George Mason University: Mason community invited to join Climate Action Plan Town Hall to be held on Friday
The entire George Mason University community is invited to participate in Friday’s Climate Action Plan Town Hall and have a say in how the university moves forward in the fight against global warming.
The panel discussion, which will feature Mason’s Greg Farley, Leah Nichols and Dann Sklarew, will be held virtually on Zoom starting at 1:30 p.m. The hour-long event will mark the first of five opportunities in which Mason students, faculty, staff and community members can make their voices heard.
Greg Janks of consulting firm Dumont Janks, which helped develop Mason’s new master plan, will host the event. Go here to watch and participate online.
“What we want to do is plan for climate neutrality for the university,” said Farley, the director of Mason’s University Sustainability. “So we want to see the widest variety of people and get the widest variety of perspectives.”
The town hall is among the first steps Mason is taking to develop a new Climate Action Plan for the institution. Sklarew, a professor in the Department of Environmental Science and Policy within the College of Science and Mason alum, helped develop the university’s first Climate Action Plan in 2010, which needs revision and updating.
The new plan will align with advances in scientific understanding of climate change over the past decade and will affect the entire university, Farley said. “It will set forth a plan for climate neutrality that is both ambitious and achievable.”
The new Climate Action Plan will be developed in two phases. Phase 1 will develop the university’s broad strategy for seeking carbon neutrality. The plan will probably not affect leased spaces, like Mason Korea and the Loudoun County facility, Farley said.
Mason President Gregory Washington has asked for the initial phase to be completed by April 7, 2022, Mason’s 50th anniversary, and focus on electricity use and the fossil fuels used on all Mason campuses. This phase will also help set priorities and identify the most effective steps that the institution can take to reduce its greenhouse gas impact as quickly as feasible.
Phase 2, which will begin in April 2022, will examine emissions from travel and commuting, purchasing, food, and other sources.

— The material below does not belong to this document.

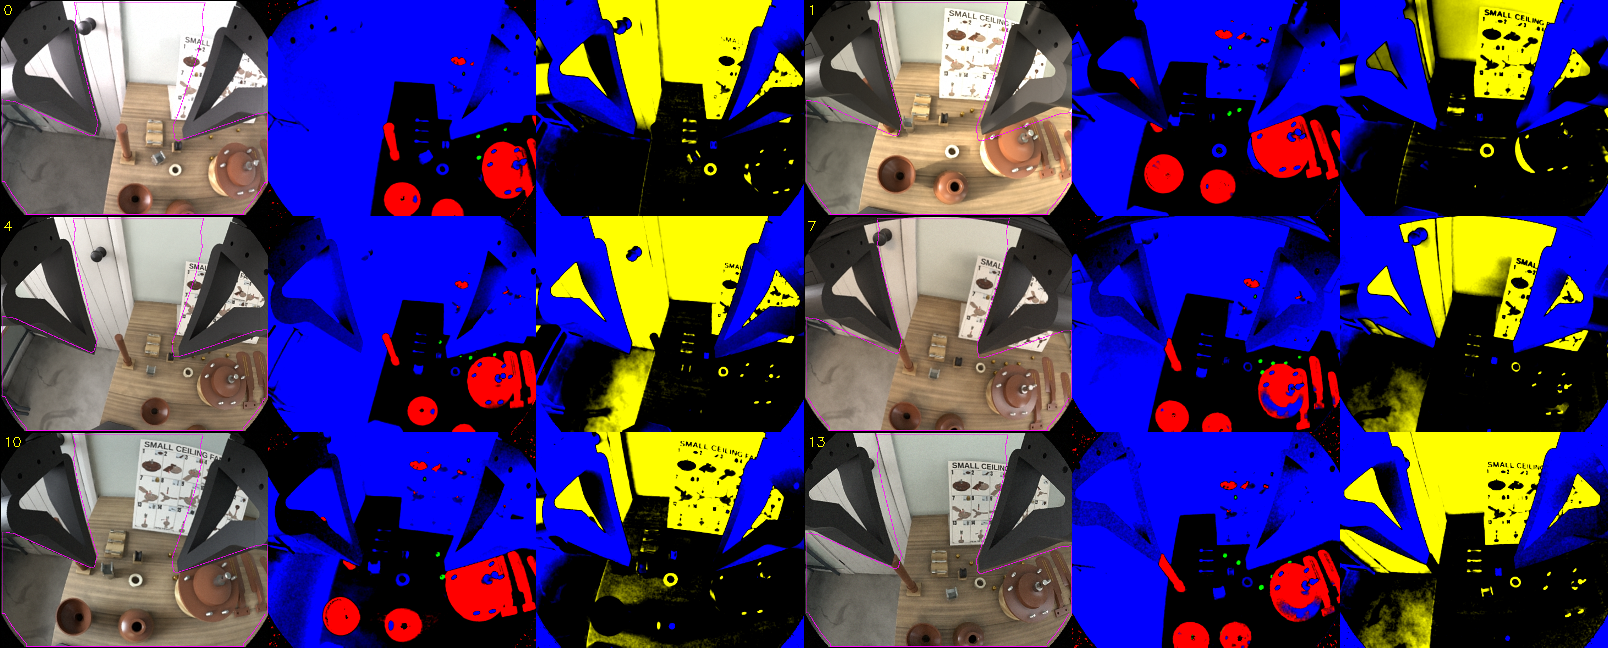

Sklarew credited Mason students for being “a driving force in advocating for and drafting student inputs into our university climate action plans.”
“We want to bring students and faculty and the entire community into this,” said Nichols, the executive director for Mason’s Institute for a Sustainable Earth, “so that we can find that sweet spot across the board. We’re all working together to make this happen.”
Climate Action Plan development is a partnership between Mason Facilities and the Mason Sustainability Council’s Carbon Neutrality Task Force. The task force, which includes members from all three of Mason’s principal campuses, including faculty, staff, students, alumni, and administrators, meets monthly and acts as a steering committee for the work of Dumont Janks and Arup, a global engineering consultancy helping with planning and detailed analysis. Mason Facilities has provided funding to retain the consultants.
The Mason Sustainability Council is a group of academic and operational leaders from across the university tasked with developing and directing sustainability strategy, planning, and action, and identifying opportunities that benefit research, curricular, and operational sustainability.